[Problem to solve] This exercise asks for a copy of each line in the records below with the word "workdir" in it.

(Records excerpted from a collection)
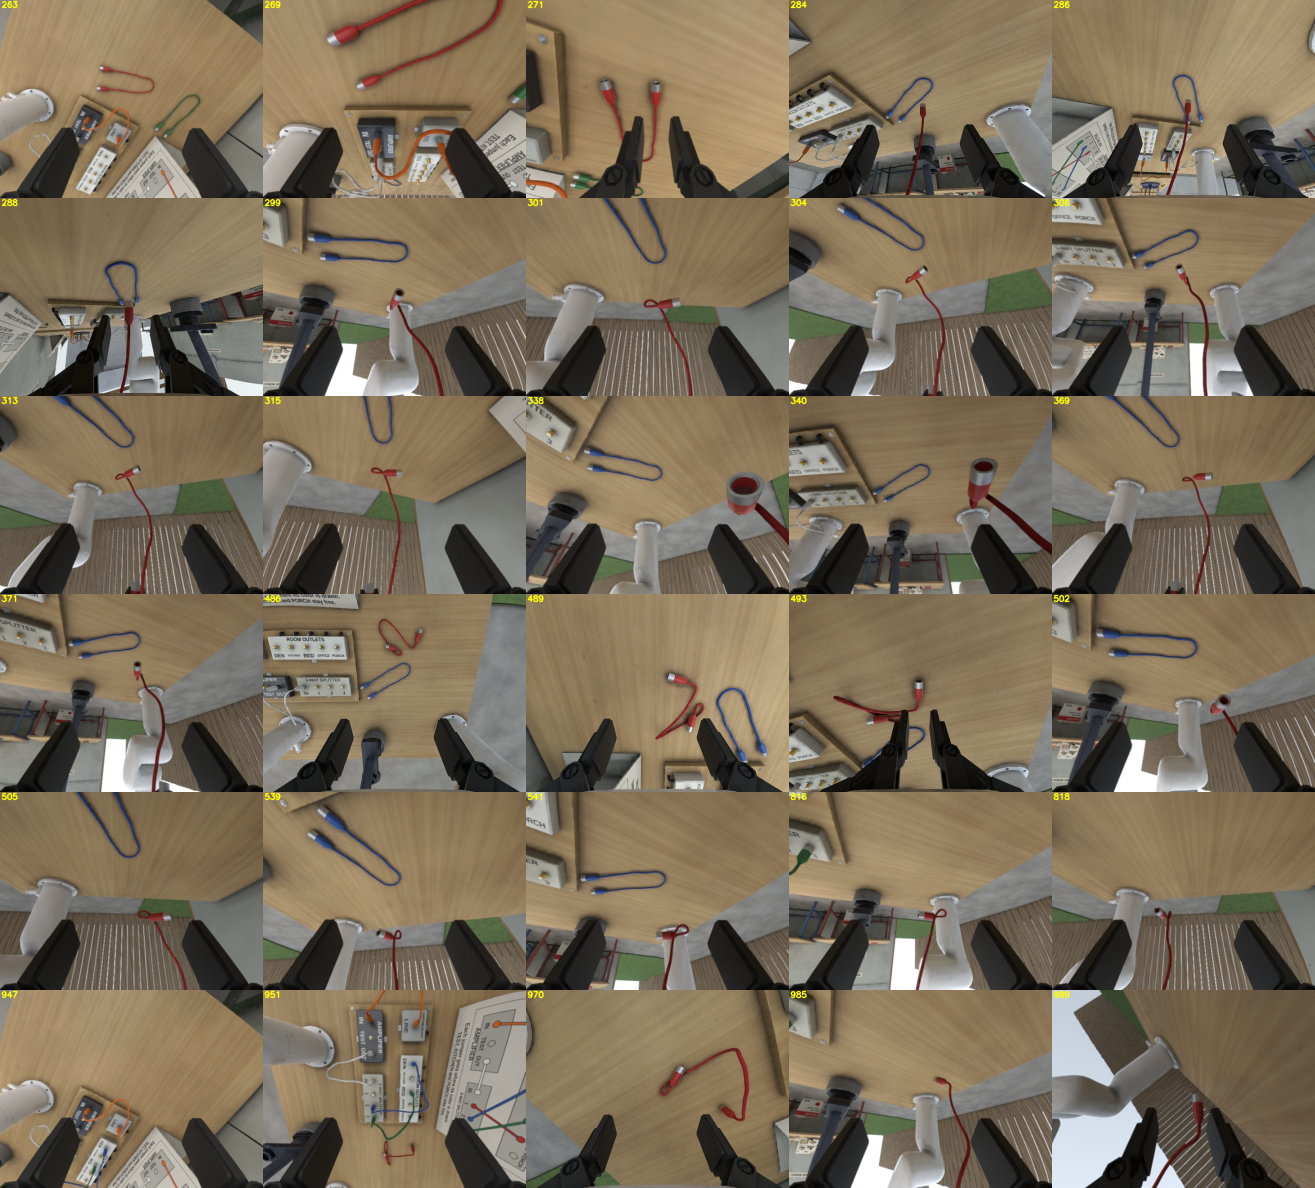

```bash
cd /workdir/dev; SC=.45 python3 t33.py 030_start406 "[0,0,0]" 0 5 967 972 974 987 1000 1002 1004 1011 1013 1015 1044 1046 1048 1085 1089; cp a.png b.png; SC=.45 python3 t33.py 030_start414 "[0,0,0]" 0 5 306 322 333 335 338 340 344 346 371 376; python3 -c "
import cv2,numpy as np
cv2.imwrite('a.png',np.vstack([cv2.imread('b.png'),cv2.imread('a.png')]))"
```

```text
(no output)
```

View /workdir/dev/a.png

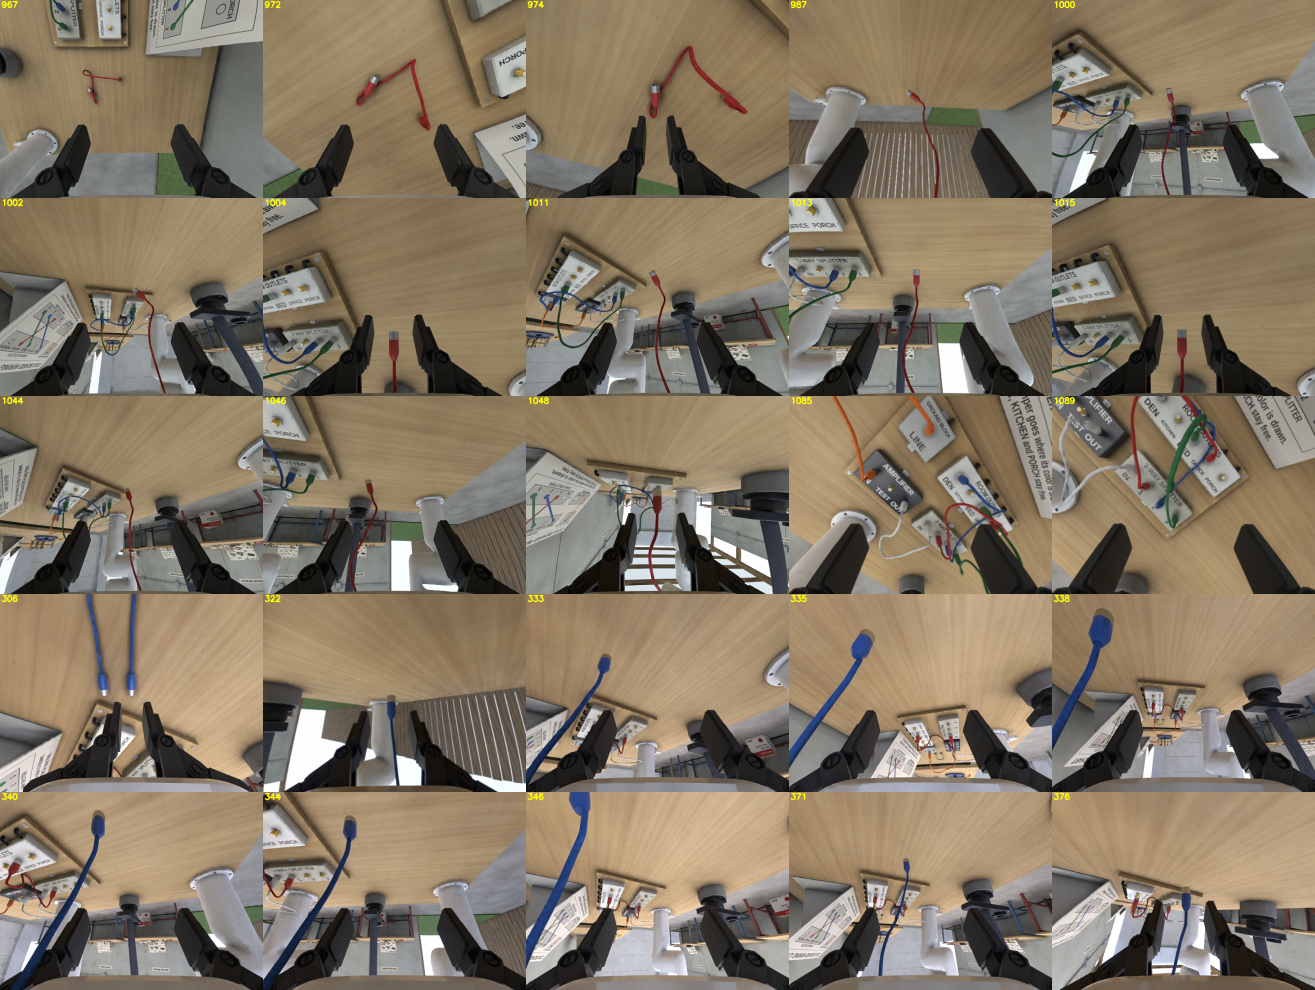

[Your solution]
cd /workdir/dev; SC=.45 python3 t33.py 030_start406 "[0,0,0]" 0 5 967 972 974 987 1000 1002 1004 1011 1013 1015 1044 1046 1048 1085 1089; cp a.png b.png; SC=.45 python3 t33.py 030_start414 "[0,0,0]" 0 5 306 322 333 335 338 340 344 346 371 376; python3 -c "
View /workdir/dev/a.png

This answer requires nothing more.